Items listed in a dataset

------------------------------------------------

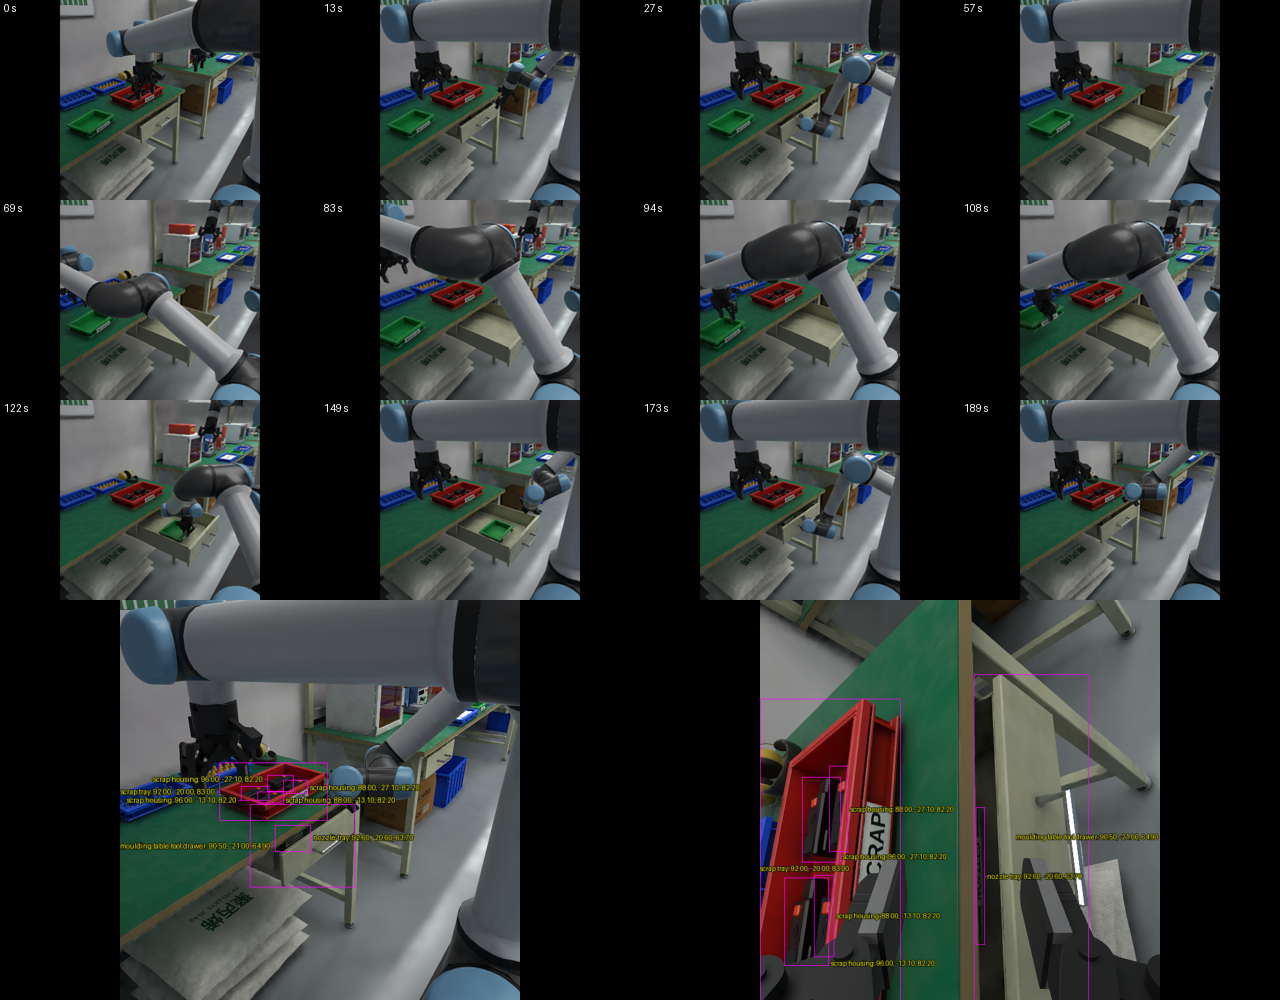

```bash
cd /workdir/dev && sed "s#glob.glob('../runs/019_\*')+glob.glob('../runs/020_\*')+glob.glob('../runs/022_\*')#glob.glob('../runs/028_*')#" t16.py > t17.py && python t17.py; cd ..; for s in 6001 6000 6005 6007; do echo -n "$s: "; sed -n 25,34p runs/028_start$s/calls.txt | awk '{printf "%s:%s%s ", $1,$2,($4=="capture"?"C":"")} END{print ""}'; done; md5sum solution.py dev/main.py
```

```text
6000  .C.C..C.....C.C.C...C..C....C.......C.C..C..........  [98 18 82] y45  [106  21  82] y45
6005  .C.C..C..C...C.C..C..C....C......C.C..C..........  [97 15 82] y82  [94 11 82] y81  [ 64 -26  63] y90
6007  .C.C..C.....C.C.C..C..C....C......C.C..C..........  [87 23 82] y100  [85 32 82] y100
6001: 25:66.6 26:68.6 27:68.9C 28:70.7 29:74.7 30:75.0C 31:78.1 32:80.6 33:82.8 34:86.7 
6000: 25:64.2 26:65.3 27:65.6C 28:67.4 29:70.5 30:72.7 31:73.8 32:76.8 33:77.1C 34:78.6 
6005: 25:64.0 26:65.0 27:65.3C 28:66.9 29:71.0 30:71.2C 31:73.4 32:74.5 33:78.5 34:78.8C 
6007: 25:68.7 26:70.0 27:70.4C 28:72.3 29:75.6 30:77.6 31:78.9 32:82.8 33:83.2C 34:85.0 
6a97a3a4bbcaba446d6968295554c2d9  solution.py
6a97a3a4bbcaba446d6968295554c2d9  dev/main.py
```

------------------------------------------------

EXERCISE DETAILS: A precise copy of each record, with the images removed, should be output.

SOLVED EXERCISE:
```bash
cd /workdir/dev && sed "s#glob.glob('../runs/019_\*')+glob.glob('../runs/020_\*')+glob.glob('../runs/022_\*')#glob.glob('../runs/028_*')#" t16.py > t17.py && python t17.py; cd ..; for s in 6001 6000 6005 6007; do echo -n "$s: "; sed -n 25,34p runs/028_start$s/calls.txt | awk '{printf "%s:%s%s ", $1,$2,($4=="capture"?"C":"")} END{print ""}'; done; md5sum solution.py dev/main.py
```

```text
6000  .C.C..C.....C.C.C...C..C....C.......C.C..C..........  [98 18 82] y45  [106  21  82] y45
6005  .C.C..C..C...C.C..C..C....C......C.C..C..........  [97 15 82] y82  [94 11 82] y81  [ 64 -26  63] y90
6007  .C.C..C.....C.C.C..C..C....C......C.C..C..........  [87 23 82] y100  [85 32 82] y100
6001: 25:66.6 26:68.6 27:68.9C 28:70.7 29:74.7 30:75.0C 31:78.1 32:80.6 33:82.8 34:86.7 
6000: 25:64.2 26:65.3 27:65.6C 28:67.4 29:70.5 30:72.7 31:73.8 32:76.8 33:77.1C 34:78.6 
6005: 25:64.0 26:65.0 27:65.3C 28:66.9 29:71.0 30:71.2C 31:73.4 32:74.5 33:78.5 34:78.8C 
6007: 25:68.7 26:70.0 27:70.4C 28:72.3 29:75.6 30:77.6 31:78.9 32:82.8 33:83.2C 34:85.0 
6a97a3a4bbcaba446d6968295554c2d9  solution.py
6a97a3a4bbcaba446d6968295554c2d9  dev/main.py
```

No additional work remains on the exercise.